Question

I'm working with a librarian to re-structure his organization's digital photography archive.

I've built a Python robot with Mechanize and BeautifulSoup to pull about 7000 poorly structured and mildy incorrect/incomplete documents from a collection. The data will be formatted for a spreadsheet he can use to correct it. Right now I'm guesstimating 7500 HTTP requests total to build the search dictionary and then harvest the data, not counting mistakes and do-overs in my code, and then many more as the project progresses.

I assume there's some sort of built-in limit to how quickly I can make these requests, and even if there's not I'll give my robot delays to behave politely with the over-burdened web server(s).
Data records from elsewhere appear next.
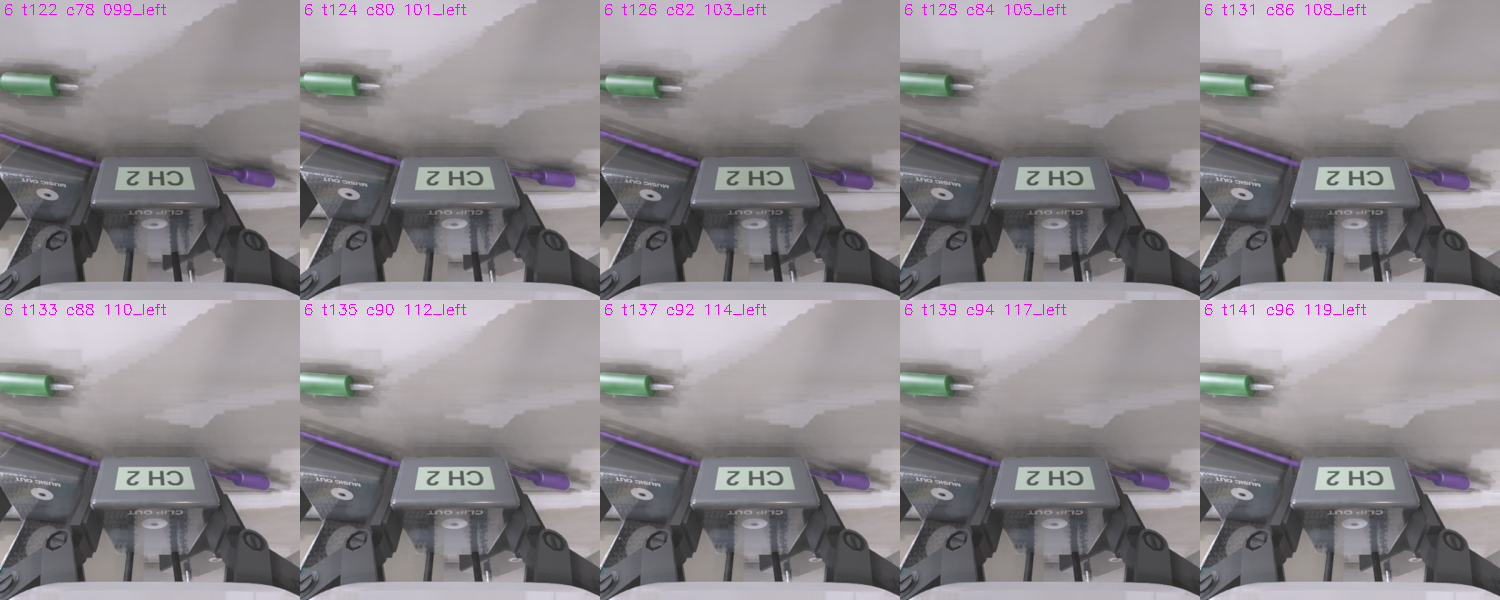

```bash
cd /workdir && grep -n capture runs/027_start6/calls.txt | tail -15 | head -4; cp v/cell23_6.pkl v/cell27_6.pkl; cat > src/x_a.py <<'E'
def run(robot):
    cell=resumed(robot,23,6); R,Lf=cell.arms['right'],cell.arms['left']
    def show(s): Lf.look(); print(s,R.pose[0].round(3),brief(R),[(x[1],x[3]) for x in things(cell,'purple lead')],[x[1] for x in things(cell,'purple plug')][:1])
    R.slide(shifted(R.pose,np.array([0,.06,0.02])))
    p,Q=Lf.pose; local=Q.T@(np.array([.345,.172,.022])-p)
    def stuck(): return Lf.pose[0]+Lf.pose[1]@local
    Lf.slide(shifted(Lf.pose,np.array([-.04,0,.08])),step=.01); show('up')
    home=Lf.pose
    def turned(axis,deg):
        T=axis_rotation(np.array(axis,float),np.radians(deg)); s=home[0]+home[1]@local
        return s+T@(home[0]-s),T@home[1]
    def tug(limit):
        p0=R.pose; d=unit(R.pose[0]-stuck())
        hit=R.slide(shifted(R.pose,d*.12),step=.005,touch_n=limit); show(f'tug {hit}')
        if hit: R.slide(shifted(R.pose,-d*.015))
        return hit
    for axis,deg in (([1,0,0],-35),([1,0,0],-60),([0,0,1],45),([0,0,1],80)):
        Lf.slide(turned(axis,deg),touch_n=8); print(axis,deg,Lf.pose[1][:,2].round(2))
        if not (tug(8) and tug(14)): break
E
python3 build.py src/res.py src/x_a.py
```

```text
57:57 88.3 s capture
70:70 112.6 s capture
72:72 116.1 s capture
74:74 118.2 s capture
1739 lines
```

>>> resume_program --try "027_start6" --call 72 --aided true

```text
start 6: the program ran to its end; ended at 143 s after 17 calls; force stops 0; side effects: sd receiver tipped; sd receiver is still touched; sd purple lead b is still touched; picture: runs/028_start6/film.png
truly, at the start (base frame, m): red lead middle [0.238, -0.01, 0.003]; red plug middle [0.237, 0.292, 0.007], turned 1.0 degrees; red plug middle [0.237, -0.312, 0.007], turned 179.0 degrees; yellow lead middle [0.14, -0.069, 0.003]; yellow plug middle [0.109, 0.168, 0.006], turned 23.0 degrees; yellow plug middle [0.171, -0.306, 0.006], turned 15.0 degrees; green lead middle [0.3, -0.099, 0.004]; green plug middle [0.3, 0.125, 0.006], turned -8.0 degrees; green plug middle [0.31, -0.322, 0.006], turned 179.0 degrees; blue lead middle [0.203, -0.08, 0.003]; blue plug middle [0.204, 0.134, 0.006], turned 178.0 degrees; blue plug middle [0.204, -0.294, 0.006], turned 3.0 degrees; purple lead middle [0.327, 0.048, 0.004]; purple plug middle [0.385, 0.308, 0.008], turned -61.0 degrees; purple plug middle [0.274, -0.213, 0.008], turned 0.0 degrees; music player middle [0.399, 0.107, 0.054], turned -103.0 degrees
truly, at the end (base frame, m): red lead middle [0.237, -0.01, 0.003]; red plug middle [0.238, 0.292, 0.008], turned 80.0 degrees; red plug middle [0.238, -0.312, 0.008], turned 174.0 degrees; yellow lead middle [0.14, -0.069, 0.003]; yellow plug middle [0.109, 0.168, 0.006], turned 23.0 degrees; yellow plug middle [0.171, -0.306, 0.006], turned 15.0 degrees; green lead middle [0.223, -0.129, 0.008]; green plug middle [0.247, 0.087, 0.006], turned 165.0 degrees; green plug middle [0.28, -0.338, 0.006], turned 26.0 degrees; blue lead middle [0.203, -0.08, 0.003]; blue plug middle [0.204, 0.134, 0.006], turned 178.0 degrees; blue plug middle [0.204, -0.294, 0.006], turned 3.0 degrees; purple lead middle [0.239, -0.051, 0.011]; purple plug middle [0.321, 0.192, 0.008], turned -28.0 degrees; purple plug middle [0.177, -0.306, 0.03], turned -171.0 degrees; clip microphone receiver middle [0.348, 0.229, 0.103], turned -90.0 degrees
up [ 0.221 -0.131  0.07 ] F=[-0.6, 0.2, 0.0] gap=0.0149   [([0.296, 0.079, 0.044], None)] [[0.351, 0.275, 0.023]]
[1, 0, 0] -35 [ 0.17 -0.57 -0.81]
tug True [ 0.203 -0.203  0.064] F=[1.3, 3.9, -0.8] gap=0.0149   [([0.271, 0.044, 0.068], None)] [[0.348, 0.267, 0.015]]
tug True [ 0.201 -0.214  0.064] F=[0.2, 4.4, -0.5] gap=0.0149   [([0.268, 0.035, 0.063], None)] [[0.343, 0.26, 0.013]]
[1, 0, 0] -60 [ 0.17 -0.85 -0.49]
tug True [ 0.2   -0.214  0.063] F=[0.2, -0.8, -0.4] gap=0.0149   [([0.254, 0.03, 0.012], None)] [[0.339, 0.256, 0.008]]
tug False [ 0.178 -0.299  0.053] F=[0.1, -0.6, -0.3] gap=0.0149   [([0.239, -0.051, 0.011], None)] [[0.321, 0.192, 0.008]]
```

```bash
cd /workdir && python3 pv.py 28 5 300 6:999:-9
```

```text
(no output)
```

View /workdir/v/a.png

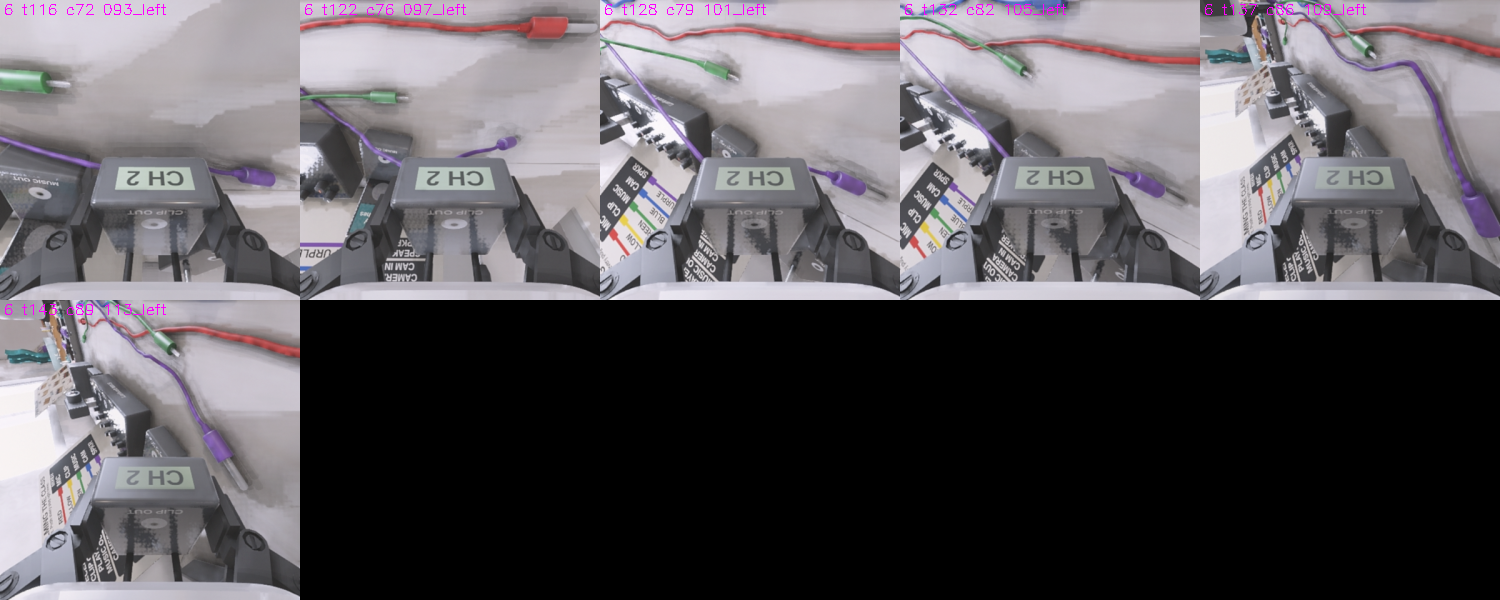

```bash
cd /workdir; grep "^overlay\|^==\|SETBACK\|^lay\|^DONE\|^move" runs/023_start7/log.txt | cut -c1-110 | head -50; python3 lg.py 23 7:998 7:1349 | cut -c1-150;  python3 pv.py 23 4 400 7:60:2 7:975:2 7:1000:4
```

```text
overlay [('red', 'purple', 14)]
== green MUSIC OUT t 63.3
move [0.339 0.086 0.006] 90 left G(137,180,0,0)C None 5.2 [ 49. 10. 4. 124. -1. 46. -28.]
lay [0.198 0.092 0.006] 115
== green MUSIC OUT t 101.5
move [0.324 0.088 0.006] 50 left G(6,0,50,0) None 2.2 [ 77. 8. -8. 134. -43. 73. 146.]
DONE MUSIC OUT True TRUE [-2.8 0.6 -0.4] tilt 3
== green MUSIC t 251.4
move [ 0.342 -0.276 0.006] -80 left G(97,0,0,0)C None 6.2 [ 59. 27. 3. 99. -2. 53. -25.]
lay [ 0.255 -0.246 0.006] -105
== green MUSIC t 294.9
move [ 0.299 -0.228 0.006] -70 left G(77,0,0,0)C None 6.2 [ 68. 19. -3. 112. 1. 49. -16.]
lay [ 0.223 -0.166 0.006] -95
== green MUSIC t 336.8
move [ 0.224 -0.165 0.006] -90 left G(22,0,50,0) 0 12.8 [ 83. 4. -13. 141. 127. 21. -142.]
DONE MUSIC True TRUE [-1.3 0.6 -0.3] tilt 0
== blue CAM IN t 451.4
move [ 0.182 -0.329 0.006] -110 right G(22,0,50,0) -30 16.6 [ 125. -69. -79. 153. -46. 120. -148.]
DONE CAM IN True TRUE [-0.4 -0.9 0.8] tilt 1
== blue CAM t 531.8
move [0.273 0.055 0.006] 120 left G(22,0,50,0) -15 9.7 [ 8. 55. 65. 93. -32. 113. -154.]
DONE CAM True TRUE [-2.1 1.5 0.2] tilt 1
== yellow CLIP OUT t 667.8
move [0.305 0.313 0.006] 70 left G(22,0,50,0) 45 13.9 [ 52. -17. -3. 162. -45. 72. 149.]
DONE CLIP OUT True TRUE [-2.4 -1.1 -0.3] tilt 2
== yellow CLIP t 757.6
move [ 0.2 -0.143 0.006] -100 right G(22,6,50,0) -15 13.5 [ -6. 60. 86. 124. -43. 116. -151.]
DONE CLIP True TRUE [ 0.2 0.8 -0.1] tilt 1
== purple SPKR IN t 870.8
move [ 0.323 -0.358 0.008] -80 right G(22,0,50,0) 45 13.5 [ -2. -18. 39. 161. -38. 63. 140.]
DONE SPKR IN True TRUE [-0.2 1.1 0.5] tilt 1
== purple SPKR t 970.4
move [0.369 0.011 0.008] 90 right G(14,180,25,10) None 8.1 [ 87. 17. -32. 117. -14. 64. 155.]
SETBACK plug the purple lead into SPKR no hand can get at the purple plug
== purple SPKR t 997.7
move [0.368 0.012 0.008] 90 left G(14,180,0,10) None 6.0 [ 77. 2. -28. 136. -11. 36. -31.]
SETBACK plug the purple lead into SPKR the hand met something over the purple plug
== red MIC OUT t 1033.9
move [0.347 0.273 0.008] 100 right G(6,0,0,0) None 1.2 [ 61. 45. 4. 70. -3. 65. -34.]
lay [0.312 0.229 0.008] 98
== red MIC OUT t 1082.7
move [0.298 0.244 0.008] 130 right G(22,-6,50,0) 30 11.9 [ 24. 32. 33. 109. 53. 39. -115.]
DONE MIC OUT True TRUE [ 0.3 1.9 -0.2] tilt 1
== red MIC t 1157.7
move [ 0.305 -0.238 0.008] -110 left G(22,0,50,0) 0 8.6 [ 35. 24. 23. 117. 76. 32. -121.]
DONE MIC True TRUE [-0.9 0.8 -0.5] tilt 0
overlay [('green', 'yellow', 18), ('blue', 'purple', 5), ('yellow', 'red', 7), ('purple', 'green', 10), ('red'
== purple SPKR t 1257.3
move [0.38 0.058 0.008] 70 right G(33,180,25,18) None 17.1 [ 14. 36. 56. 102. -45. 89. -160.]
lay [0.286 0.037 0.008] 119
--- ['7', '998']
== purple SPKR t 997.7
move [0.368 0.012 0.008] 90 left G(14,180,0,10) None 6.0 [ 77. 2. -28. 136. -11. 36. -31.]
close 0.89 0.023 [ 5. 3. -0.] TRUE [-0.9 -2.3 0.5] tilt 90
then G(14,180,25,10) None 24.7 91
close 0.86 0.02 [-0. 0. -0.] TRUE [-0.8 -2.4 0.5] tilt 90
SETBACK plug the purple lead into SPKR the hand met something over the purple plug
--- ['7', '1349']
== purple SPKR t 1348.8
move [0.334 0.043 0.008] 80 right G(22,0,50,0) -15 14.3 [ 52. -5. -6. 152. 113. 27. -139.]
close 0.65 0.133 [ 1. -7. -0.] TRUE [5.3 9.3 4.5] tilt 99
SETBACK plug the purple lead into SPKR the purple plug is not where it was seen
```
My question (admittedly impossible to answer with complete accuracy), is about how quickly can I make HTTP requests before encountering a built-in rate limit?

I would prefer not to publish the URL for the domain we're scraping, but if it's relevant I'll ask my friend if it's okay to share.

Note: I realize this is not the best way to solve our problem (re-structuring/organizing the database) but we're building a proof-of-concept to convince the higher-ups to trust my friend with a copy of the database, from which he'll navigate the bureaucracy necessary to allow me to work directly with the data.

They've also given us the API for an ATOM feed, but it requires a keyword to search and seems useless for the task of stepping through every photograph in a particular collection.

Was it helpful?

Solution

There's no built-in rate limit for HTTP. Most common web servers are not configured out of the box to rate limit. If rate limiting is in place, it will almost certainly have been put there by the administrators of the website and you'd have to ask them what they've configured.

Some search engines respect a non-standard extension to robots.txt that suggests a rate limit, so check for Crawl-delay in robots.txt.

HTTP does have a concurrent connection limit of two connections, but browsers have already started ignoring that and efforts are underway to revise that part of the standard as it is quite outdated.